Ok, can of worms here, but I'll do my best...

DMA (direct memory access) is a fairly recent spec improvement to MB's, hard drives and CD Roms that improves disk access times by reducing the load on the CPU by bypassing it for some disk functions. For us, that means better audio performance.

You can enable DMA by going to Control Panel>System>Device Manager>Disk Drives>Generic Disk Drive (or whatever is listed as your hard disk controller)>Properties>Settings and check the box DMA. You'll be prompted for a re-start. After you re-boot, go back to the same place and look at the DMA box.IF it's still checked, congrats, your MB and drive supports DMA. What speed you're getting depends on your MB/drive combination, but it might be 33, 66 or 100 mBits per sec. If it has become un-checked, sorry.... DMA not supported by something in your chain.

Here comes the tricky part... the DMA setting affects BOTH devices on that particular bus, so if I have my hard drive and CDRom Drive on my Primary bus (Disk as master, CD as slave) and I enable DMA for my hard drive, that setting ALSO inflicts DMA on my CDRom drive. This may or may not be a good thing!! Some CD Burners in particular insist on having DMA turned off.

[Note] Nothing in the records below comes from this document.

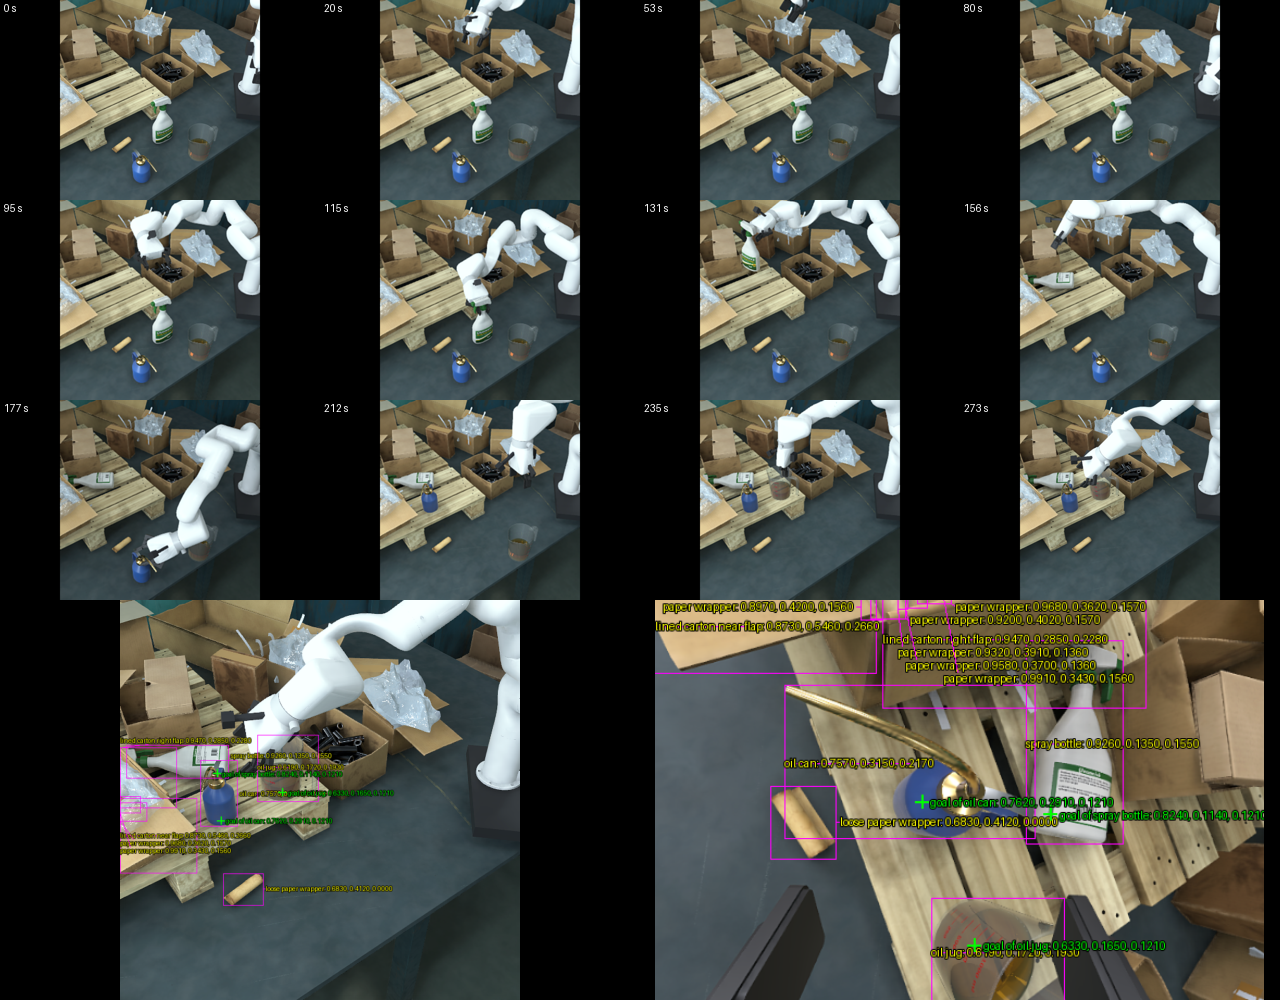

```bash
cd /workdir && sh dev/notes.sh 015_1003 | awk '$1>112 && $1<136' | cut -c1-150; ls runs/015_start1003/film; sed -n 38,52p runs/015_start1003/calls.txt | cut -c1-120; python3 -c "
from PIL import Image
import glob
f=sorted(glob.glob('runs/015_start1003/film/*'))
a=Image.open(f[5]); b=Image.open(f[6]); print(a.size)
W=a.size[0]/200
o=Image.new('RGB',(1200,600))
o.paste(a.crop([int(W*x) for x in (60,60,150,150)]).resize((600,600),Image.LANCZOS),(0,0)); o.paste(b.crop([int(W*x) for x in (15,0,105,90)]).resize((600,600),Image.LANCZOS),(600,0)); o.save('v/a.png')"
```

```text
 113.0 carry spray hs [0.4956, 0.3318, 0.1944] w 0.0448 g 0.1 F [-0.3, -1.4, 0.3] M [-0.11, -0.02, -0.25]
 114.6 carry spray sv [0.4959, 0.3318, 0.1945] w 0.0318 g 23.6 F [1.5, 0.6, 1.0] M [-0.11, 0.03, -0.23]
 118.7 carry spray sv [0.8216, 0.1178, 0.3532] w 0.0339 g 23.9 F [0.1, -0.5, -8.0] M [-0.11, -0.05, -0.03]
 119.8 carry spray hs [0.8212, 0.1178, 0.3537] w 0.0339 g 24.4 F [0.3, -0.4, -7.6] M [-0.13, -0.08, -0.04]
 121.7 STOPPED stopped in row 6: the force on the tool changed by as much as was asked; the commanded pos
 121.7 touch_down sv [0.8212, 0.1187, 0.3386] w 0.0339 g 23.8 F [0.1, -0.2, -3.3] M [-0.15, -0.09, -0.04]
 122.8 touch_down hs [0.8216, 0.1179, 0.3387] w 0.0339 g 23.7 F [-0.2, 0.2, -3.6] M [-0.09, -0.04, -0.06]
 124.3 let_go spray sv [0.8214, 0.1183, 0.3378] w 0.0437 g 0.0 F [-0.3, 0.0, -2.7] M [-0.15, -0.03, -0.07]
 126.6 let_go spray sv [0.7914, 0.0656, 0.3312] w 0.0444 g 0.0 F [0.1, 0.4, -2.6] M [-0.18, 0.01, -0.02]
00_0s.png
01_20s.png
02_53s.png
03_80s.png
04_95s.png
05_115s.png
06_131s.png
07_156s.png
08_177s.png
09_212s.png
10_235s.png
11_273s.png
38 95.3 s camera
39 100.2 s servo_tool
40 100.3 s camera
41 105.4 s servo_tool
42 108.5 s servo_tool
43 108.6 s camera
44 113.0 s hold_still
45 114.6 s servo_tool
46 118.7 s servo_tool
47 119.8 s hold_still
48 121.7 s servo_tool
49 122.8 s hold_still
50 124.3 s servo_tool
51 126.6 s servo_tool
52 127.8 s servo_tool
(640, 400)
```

What you need here is screwdriver, a lot of patience and some benchmarking software (I use SiSoft's Sandra 2000). Run the Disk benchmark on your current machine. Then, if you feel confident, pop the hood and check your disk/config. For instance, if you ONLY have a hard drive and a CDRom in your machine, and they are BOTH on the primary bus, you can shift your CD to the secondary Bus (don't forget to change the jumpers on the CD Drive to master...) and that way you can set DMA for each device seperately.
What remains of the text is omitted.